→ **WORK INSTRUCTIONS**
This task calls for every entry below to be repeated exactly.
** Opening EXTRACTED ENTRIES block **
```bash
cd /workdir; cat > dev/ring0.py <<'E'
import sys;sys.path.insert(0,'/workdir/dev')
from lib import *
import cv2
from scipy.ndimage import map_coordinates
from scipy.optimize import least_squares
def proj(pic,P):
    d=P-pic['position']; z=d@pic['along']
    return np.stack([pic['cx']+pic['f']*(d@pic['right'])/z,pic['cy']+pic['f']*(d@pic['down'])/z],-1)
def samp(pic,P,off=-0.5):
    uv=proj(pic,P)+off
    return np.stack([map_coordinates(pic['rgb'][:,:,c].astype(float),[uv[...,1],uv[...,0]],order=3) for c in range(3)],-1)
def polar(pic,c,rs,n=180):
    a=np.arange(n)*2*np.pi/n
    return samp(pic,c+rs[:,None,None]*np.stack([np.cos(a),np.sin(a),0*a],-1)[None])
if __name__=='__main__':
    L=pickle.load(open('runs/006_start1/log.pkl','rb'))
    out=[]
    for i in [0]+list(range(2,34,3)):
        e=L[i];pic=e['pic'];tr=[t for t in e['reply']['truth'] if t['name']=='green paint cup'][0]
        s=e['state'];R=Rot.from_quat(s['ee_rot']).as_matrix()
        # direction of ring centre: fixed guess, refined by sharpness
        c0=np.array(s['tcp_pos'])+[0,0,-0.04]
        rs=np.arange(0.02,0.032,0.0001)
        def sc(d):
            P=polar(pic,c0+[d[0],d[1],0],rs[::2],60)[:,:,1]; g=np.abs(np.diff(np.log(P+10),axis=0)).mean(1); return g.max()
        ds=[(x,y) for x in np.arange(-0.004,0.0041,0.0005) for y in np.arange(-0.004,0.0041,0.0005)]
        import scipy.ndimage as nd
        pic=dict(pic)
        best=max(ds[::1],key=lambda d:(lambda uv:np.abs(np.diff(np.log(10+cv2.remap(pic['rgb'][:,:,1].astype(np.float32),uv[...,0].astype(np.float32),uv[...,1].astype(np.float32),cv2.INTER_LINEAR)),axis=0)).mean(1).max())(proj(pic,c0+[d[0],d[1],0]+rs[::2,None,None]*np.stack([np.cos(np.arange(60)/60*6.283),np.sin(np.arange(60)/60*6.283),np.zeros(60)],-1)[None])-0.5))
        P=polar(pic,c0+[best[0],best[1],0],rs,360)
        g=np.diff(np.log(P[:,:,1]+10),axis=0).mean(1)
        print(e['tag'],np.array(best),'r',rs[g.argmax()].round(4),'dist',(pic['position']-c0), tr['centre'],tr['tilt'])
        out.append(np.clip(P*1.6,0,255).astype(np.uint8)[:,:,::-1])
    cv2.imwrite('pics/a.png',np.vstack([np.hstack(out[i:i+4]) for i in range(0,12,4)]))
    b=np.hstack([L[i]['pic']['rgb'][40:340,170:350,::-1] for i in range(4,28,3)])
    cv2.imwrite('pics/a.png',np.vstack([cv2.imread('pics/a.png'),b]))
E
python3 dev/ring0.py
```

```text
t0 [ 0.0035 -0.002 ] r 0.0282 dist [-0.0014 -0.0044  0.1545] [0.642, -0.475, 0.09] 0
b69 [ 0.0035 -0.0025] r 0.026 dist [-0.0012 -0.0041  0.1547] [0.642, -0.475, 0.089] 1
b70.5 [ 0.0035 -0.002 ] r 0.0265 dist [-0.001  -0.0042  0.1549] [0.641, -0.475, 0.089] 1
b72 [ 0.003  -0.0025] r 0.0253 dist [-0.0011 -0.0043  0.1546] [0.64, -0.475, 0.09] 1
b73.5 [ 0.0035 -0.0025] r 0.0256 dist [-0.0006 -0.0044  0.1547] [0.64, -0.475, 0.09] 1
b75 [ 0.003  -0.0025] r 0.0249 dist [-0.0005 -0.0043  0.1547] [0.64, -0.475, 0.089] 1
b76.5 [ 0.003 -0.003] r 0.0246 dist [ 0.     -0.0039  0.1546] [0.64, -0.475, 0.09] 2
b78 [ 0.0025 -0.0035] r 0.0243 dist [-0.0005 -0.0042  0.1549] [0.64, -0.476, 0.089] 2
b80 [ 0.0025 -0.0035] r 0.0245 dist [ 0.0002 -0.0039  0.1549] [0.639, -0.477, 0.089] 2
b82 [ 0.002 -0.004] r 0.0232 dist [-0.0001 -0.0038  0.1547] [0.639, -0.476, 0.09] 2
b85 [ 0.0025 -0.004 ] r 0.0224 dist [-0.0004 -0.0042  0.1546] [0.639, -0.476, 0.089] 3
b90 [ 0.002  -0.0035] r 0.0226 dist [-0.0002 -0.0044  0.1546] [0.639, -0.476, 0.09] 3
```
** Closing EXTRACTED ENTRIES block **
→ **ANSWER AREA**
```bash
cd /workdir; cat > dev/ring0.py <<'E'
import sys;sys.path.insert(0,'/workdir/dev')
from lib import *
import cv2
from scipy.ndimage import map_coordinates
from scipy.optimize import least_squares
def proj(pic,P):
    d=P-pic['position']; z=d@pic['along']
    return np.stack([pic['cx']+pic['f']*(d@pic['right'])/z,pic['cy']+pic['f']*(d@pic['down'])/z],-1)
def samp(pic,P,off=-0.5):
    uv=proj(pic,P)+off
    return np.stack([map_coordinates(pic['rgb'][:,:,c].astype(float),[uv[...,1],uv[...,0]],order=3) for c in range(3)],-1)
def polar(pic,c,rs,n=180):
    a=np.arange(n)*2*np.pi/n
    return samp(pic,c+rs[:,None,None]*np.stack([np.cos(a),np.sin(a),0*a],-1)[None])
if __name__=='__main__':
    L=pickle.load(open('runs/006_start1/log.pkl','rb'))
    out=[]
    for i in [0]+list(range(2,34,3)):
        e=L[i];pic=e['pic'];tr=[t for t in e['reply']['truth'] if t['name']=='green paint cup'][0]
        s=e['state'];R=Rot.from_quat(s['ee_rot']).as_matrix()
        # direction of ring centre: fixed guess, refined by sharpness
        c0=np.array(s['tcp_pos'])+[0,0,-0.04]
        rs=np.arange(0.02,0.032,0.0001)
        def sc(d):
            P=polar(pic,c0+[d[0],d[1],0],rs[::2],60)[:,:,1]; g=np.abs(np.diff(np.log(P+10),axis=0)).mean(1); return g.max()
        ds=[(x,y) for x in np.arange(-0.004,0.0041,0.0005) for y in np.arange(-0.004,0.0041,0.0005)]
        import scipy.ndimage as nd
        pic=dict(pic)
        best=max(ds[::1],key=lambda d:(lambda uv:np.abs(np.diff(np.log(10+cv2.remap(pic['rgb'][:,:,1].astype(np.float32),uv[...,0].astype(np.float32),uv[...,1].astype(np.float32),cv2.INTER_LINEAR)),axis=0)).mean(1).max())(proj(pic,c0+[d[0],d[1],0]+rs[::2,None,None]*np.stack([np.cos(np.arange(60)/60*6.283),np.sin(np.arange(60)/60*6.283),np.zeros(60)],-1)[None])-0.5))
        P=polar(pic,c0+[best[0],best[1],0],rs,360)
        g=np.diff(np.log(P[:,:,1]+10),axis=0).mean(1)
        print(e['tag'],np.array(best),'r',rs[g.argmax()].round(4),'dist',(pic['position']-c0), tr['centre'],tr['tilt'])
        out.append(np.clip(P*1.6,0,255).astype(np.uint8)[:,:,::-1])
    cv2.imwrite('pics/a.png',np.vstack([np.hstack(out[i:i+4]) for i in range(0,12,4)]))
    b=np.hstack([L[i]['pic']['rgb'][40:340,170:350,::-1] for i in range(4,28,3)])
    cv2.imwrite('pics/a.png',np.vstack([cv2.imread('pics/a.png'),b]))
E
python3 dev/ring0.py
```

```text
t0 [ 0.0035 -0.002 ] r 0.0282 dist [-0.0014 -0.0044  0.1545] [0.642, -0.475, 0.09] 0
b69 [ 0.0035 -0.0025] r 0.026 dist [-0.0012 -0.0041  0.1547] [0.642, -0.475, 0.089] 1
b70.5 [ 0.0035 -0.002 ] r 0.0265 dist [-0.001  -0.0042  0.1549] [0.641, -0.475, 0.089] 1
b72 [ 0.003  -0.0025] r 0.0253 dist [-0.0011 -0.0043  0.1546] [0.64, -0.475, 0.09] 1
b73.5 [ 0.0035 -0.0025] r 0.0256 dist [-0.0006 -0.0044  0.1547] [0.64, -0.475, 0.09] 1
b75 [ 0.003  -0.0025] r 0.0249 dist [-0.0005 -0.0043  0.1547] [0.64, -0.475, 0.089] 1
b76.5 [ 0.003 -0.003] r 0.0246 dist [ 0.     -0.0039  0.1546] [0.64, -0.475, 0.09] 2
b78 [ 0.0025 -0.0035] r 0.0243 dist [-0.0005 -0.0042  0.1549] [0.64, -0.476, 0.089] 2
b80 [ 0.0025 -0.0035] r 0.0245 dist [ 0.0002 -0.0039  0.1549] [0.639, -0.477, 0.089] 2
b82 [ 0.002 -0.004] r 0.0232 dist [-0.0001 -0.0038  0.1547] [0.639, -0.476, 0.09] 2
b85 [ 0.0025 -0.004 ] r 0.0224 dist [-0.0004 -0.0042  0.1546] [0.639, -0.476, 0.089] 3
b90 [ 0.002  -0.0035] r 0.0226 dist [-0.0002 -0.0044  0.1546] [0.639, -0.476, 0.09] 3
```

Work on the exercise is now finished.